For Carma Marshall Bell, a 34-year-old trans Kentucky resident who has been on hormone therapy for five years, she said she is “terrified” about what could happen if she’s unable to afford her treatment, which could include hormone withdrawal symptoms, which may lead to physical changes and a potential negative impact on mental health.
“I feel like I’m in a good place. I used to be in a really dark place at the beginning. I didn’t see myself in who I used to be versus who I see myself now,” said Marshall. Losing her hormones “would exacerbate depression and just those dark feelings that so many Americans right now are battling and fighting against.”
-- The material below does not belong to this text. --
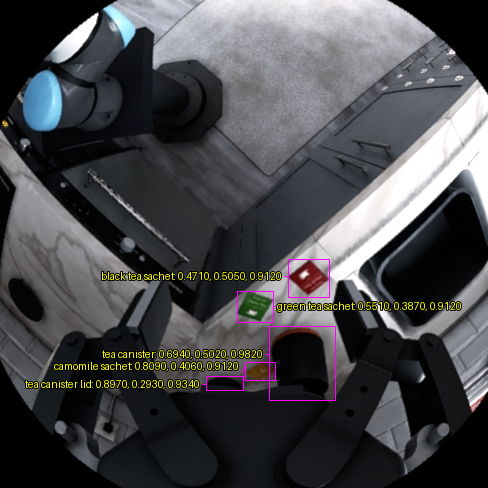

She continued, “Hormones, to a degree, have saved my life. If I hadn’t got on them, I don’t know where I would be right now.”
Marshall plans on attending a rally with other LGBTQ advocates and allies to call on lawmakers to vote against the bills impacting the transgender community in the state.
“We are people that are deserving of love, respect, humanity. We deserve our little piece of the American dream,” said Marshall. “We actually take a lot of steps to ensure that there’s nothing wrong with us, by ensuring that we see our mental health professionals, by ensuring that we’re in those doctor’s offices taking care of our health and well being, because health is wealth, and we want to prosper in this country known as America.”